But much of this background was actually very helpfully described by Lanhee J. Chen in an article that appeared in the Wall Street Journal also on April the 9th. That is the very same day that the other article appeared in the New York Times. This headline was, “Lost in Beijing: The Story of the WHO.” Lanhee Chen, who is a fellow at the Hoover Institution and director of domestic policy studies at the public policy program at Stanford University, argued that the WHO is very compromised by China. As he wrote, “While Washington pays, Beijing works behind the scenes to influence WHO leaders. The current director general, Tedros Adhanom Ghebreyesus, was backed strongly by the Chinese government during his campaign for the job.” Chen continues, “Mr. Tedros was a controversial pick, dogged by allegations of having covered up cholera outbreaks in his native Ethiopia where he served as health minister and foreign minister. During those years, China invested in Ethiopia and lent it billions of dollars. Shortly after winning his WHO election, Mr. Tedros traveled to Beijing and lauded the country’s healthcare system, ‘We can all learn something from China.'”

Lanhee Chen then stated plainly, “Under Mr. Tedros’ leadership, the WHO has accepted China’s falsehoods about the coronavirus and helped launder them into respectable looking public health assessments.” Later in this article, Lanhee Chen argues that the WHO prioritizes politics over public health. “It has internalized Beijing’s view of Taiwan and seeks to praise China’s leaders at every turn, and at no point during the crisis has the WHO substantively investigated the Chinese regime’s claims about the virus or been transparent about the thinking behind its decisions.” We often refer to the worldview issues implicated with global organizations such as the United Nations. The World Health Organization has a very similar and indeed of course related pedigree. It goes back to what was known as the International Sanitary Conferences originating in June of 1851 in an effort undertaken by leaders in the Western world with contacts through especially Western empires of the rest of the world to try to limit public health problems and contagion.

Formerly, the World Health Organization as it is today was established in April of 1848. The 7th of April, then commemorated by some as World Health Day. But arguing from the basic Christian principle of subsidiarity, that is the greatest authority and effectiveness is found in the smallest unit beginning with the family, you look at the fact that when you get to the size of a global organization like the WHO, it consumes a lot of money but has very limited effectiveness. It has no particular authority. That’s not to say it never has a positive effect. It has been credited with certain public health gains in certain parts of the world, but the fact is American tax payers are putting hundreds of millions of dollars into the organization annually, or at least have been, and at least at one point it was reported in a recent year that the organization has spent more than $200 million—that’s about 40% of the American annual contribution, $200 million a year—merely on travel, more than it’s been on eradicating many diseases.

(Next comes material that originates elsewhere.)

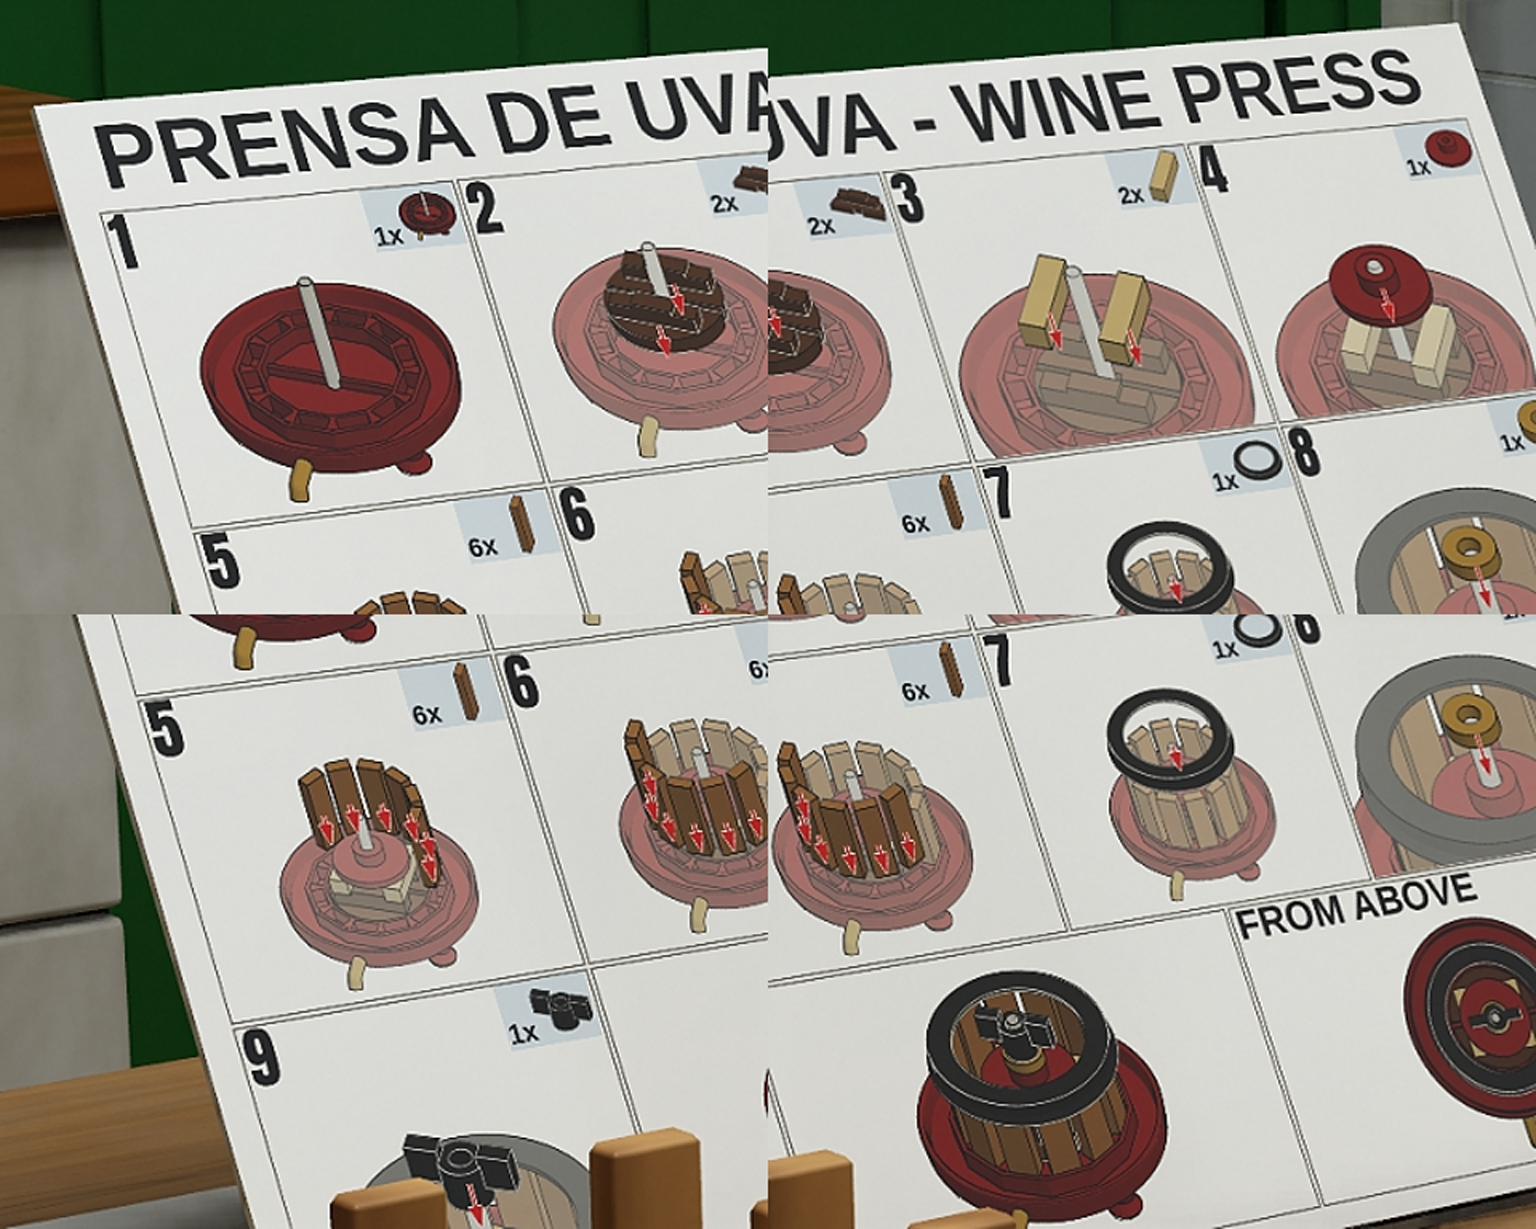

But as we seek to think in informed worldview terms and we seek to analyze a story like this, we need to recognize of course politics is a part of this. You’re talking about government, which means you’re talking about politicians. Of course we need to factor that in, but we also have to look at the bigger picture and we have to look at the bigger looming issues. But as we also seek continually to be responsible and fair in looking at media reports, we have to understand that there is always the potential for something like a conspiracy theory to be set loose. You don’t want to participate in anything that would be expanding untruths or that kind of conspiracy theory. The problem, however, with dismissing all conspiracy theories, is that sometimes there actually is a conspiracy. One of the principles of someone who’s going to be intellectually respectable is to be able to source and to follow an argument looking for checks and balances, looking for authoritative statements.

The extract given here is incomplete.